Reede snorted and shook his head. “Turn off that noise. That’s all.”
Ananke nodded and disappeared; the next room became miraculously dark and silent. Reede glanced at the readouts on the surface of the low table in front of him, surprised by the lateness of the hour.
“Was that a baby your assistant was carrying?” Gundhalinu asked.
Reede glanced toward the empty doorway, and laughed. “Just an animal. A quoll; but he carries the bloody thing around with him in that sling like it’s a baby. On Ondinee they have quolls for pets—and sometimes they have them for dinner. Maybe that’s why he doesn’t let it out of his sight.”
“He has a travel permit for it, of course?”
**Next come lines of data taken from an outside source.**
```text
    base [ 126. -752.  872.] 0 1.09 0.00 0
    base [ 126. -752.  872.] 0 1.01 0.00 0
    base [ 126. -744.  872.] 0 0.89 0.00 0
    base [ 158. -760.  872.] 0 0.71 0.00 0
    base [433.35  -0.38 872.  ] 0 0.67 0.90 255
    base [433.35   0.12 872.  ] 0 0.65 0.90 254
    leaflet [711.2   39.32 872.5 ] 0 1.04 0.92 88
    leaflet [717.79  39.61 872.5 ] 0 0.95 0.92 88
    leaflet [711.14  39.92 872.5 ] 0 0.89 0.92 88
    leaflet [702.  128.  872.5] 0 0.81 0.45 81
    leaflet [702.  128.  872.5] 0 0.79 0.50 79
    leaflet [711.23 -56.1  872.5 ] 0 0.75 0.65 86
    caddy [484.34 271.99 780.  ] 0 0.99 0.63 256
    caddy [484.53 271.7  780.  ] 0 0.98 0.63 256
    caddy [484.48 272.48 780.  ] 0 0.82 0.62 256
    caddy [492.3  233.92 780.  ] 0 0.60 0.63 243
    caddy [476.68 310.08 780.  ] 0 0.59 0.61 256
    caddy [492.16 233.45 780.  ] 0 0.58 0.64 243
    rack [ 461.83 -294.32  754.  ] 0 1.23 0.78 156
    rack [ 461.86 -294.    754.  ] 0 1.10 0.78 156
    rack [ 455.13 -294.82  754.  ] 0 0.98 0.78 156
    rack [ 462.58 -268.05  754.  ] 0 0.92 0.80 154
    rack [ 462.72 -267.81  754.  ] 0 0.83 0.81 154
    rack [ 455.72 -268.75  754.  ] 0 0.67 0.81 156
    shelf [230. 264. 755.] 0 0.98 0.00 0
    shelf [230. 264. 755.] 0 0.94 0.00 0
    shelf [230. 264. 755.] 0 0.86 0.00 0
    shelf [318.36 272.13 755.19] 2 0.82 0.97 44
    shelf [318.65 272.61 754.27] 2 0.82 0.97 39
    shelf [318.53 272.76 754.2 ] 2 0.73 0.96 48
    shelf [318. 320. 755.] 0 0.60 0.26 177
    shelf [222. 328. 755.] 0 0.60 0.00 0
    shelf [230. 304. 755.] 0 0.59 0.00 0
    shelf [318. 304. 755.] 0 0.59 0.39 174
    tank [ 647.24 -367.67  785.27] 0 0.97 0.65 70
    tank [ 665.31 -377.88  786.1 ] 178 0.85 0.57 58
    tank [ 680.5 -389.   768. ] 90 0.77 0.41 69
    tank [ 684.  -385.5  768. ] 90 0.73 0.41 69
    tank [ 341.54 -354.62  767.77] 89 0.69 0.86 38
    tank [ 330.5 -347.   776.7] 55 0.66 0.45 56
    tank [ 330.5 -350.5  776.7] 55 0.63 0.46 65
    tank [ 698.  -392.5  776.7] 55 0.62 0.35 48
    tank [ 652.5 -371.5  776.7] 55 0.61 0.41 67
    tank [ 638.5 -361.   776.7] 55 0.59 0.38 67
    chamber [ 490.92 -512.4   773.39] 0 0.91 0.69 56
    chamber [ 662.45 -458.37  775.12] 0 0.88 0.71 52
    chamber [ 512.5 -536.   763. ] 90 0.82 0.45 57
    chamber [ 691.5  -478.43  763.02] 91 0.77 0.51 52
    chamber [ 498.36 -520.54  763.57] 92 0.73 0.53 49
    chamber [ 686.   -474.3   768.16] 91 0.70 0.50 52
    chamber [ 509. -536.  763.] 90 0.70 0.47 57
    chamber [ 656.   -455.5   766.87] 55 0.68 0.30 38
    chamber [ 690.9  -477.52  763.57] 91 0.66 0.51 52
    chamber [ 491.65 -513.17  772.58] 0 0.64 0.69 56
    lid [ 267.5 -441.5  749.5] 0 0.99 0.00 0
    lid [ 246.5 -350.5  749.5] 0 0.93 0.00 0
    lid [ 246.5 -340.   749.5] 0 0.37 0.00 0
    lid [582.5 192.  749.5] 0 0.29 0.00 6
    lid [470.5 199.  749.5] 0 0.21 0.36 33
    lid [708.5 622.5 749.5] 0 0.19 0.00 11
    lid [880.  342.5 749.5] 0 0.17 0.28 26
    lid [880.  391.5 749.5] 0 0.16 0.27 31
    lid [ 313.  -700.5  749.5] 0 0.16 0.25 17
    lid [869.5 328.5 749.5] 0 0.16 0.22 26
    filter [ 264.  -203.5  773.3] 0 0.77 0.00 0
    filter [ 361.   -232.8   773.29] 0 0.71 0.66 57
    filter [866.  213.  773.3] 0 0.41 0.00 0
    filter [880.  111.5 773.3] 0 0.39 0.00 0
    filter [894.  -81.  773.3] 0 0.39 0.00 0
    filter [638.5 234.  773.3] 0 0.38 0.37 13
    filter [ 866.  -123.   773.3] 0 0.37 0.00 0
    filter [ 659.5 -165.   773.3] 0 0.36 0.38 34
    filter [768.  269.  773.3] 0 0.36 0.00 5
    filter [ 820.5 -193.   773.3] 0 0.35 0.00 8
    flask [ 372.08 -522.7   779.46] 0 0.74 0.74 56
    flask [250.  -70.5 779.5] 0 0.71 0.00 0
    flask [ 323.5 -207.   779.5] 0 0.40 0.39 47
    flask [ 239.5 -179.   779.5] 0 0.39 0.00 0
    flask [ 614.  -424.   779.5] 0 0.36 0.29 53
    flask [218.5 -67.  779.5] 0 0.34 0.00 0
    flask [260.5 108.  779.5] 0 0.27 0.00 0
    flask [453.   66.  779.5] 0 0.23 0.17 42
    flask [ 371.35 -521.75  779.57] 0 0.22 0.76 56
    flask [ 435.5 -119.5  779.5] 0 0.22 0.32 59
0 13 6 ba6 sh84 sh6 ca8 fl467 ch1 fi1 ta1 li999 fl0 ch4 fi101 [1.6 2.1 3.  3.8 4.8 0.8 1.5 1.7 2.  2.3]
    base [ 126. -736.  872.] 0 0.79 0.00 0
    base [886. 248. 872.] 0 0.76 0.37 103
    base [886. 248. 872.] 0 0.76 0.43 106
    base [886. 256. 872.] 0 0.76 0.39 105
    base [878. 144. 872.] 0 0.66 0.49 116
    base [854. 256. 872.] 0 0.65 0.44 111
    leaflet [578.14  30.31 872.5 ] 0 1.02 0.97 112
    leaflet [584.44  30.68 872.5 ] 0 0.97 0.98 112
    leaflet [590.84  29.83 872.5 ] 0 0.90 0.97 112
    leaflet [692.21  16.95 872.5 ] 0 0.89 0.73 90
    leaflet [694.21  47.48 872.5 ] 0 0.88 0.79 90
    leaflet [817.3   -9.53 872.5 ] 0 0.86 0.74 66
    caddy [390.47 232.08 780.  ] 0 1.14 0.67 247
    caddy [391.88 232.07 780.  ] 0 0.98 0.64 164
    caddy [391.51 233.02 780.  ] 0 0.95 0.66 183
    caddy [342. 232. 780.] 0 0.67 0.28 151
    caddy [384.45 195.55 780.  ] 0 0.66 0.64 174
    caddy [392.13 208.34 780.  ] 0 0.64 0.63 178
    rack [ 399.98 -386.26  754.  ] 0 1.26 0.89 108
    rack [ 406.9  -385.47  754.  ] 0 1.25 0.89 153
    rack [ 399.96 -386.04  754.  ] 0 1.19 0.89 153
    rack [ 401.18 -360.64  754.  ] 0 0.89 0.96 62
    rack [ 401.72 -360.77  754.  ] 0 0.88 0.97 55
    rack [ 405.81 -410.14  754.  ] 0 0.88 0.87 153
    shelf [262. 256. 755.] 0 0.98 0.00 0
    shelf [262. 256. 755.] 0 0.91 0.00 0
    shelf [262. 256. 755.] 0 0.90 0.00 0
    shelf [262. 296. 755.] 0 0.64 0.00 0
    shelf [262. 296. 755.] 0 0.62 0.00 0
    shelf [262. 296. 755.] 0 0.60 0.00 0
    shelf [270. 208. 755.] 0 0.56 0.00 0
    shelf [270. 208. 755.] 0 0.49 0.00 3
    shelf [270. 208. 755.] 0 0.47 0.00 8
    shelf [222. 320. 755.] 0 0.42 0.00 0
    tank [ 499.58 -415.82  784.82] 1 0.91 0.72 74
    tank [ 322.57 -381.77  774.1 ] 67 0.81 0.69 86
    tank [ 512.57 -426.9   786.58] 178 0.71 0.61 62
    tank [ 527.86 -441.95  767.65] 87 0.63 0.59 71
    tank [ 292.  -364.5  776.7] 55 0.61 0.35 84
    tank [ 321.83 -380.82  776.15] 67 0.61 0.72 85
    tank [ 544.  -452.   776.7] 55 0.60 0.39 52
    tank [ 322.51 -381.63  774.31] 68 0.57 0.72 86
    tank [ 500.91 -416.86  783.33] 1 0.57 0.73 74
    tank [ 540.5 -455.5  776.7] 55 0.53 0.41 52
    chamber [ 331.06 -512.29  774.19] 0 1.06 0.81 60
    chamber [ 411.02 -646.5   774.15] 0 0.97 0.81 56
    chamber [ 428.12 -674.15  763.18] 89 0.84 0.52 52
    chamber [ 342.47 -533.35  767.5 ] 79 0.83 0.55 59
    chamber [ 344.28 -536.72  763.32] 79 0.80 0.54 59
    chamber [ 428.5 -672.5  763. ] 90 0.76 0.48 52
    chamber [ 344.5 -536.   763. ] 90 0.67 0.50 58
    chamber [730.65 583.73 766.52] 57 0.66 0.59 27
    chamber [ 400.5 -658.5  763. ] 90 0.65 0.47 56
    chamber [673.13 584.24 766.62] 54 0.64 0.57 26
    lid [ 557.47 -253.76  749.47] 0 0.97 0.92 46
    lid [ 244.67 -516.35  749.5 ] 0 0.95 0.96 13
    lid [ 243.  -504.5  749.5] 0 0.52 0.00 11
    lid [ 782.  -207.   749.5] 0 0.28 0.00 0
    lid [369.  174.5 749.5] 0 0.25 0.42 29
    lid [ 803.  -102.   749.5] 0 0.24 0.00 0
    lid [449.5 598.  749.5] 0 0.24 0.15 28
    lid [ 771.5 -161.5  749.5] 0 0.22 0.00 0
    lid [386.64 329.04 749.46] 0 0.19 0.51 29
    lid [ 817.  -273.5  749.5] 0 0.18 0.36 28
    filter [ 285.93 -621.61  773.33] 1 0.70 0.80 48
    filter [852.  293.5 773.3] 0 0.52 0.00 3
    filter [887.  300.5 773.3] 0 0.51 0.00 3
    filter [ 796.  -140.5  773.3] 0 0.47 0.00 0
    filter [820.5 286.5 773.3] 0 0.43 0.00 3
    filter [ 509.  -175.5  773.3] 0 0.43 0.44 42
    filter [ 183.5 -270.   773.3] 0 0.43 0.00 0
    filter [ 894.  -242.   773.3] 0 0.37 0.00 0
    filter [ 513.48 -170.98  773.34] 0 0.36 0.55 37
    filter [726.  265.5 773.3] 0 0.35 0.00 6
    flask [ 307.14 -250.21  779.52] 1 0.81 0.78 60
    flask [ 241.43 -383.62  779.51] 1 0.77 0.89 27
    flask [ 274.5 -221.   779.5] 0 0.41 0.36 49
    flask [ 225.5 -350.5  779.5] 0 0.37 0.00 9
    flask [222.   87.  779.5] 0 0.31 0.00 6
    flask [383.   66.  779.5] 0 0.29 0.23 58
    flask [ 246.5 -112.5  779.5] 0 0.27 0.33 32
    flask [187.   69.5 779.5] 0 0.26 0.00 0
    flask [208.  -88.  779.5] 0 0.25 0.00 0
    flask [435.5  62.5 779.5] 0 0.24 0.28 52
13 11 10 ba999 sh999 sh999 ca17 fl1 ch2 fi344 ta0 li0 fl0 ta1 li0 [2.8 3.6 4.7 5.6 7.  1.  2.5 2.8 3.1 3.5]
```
Reede looked back at him, and smiled. “Of course, Commander.” He reached out, passing his hand over the table surface to activate its terminal. The port came on line, showing the data he had programmed into it while he was preparing the presentation he had not been permitted to give today. “Take a look at that,” he said, “Is this an accurate representation of what you’ve been trying to do?”
Gundhalinu leaned forward, studying the datamodels, murmuring queries to the system, watching them transform, go three-dimensional, sink back into the table surface again. He did not ask Reede for any clarification, or seem to need any. “Yes …”he said at last. “That’s a remarkably coherent model of the work we’ve been doing. But some of this data we’ve only recently discovered. If you’ve been in transit, you couldn’t possibly have known—”
Reede shrugged. “I made a few educated guesses, to fill in gaps.”
” ‘Educated guesses,’ ” Gundhalinu repeated softly, and touched the display of symbols on the table surface. “That’s impossible. It’s taken us years. No one could casually intuit these—”
“Like 1 said,” Reede murmured, pulling at his ear, “it’s what I do, Commander. You made all the classic assumptions about smartmatter. And so I assumed you’d made all the classic mistakes.”
Gundhalinu’s head came up, his mouth thinning.
“I’ve made them all myself, Gundhahnu-eshkrad,” Reede said gently. “That’s why I know them so well.”
Gundhalinu’s frown eased. The anger left his face empty of all emotion, and drawn with weariness. He shook his head. “All right, Kullervo. Then what next? What—? I’ve run out of inspiration.”
Reede waved his hand over the display, enjoying for once (he surreal feeling of being a magician as the constructs changed at his preprogrammed command. “Have you considered this model for the way a technovirus encodes its information?”
Gundhalinu peered at the changed image; his frown came back, half doubt, half concentration. “Interesting …”He shook his head again. “But the structural codes become too varied if you carry that to its logical end—” He reached out to the display.
“No, no—” Reede said impatiently, brushing his hand aside. “You’re making it too complicated. This isn’t life, it’s art—the underlying structure is much simpler than that. There has to be some universality, something beautiful in its simplicity, at the very core. Something like this—” He changed the display again, watching Gundhalinu’s face almost hungrily for traces of comprehension.
Gundhalinu stared at the image, and slowly became perfectly still. Reede realized after a moment that he had even stopped breathing. “Father of all my grandfathers,” Gundhalinu whispered at last. “I don’t believe it. Gods—this is true. It is beautiful … more than beautiful, it’s goddamned brilliant.” He laughed, shook his head, looking like a man who was ready to cry as he glanced up again “Kullervo, I told you if you gave me a key that worked, you could name your own reward. Name it.”
“All I want,” Reede said, “is to do what I came here to do—solve this problem, as rapidly as possible. And to work with the man who discovered stardrive plasma in World’s End.”
“That should be no problem.” Gundhalinu said softly, with a selfconscious smile touching his mouth. “No problem at all.”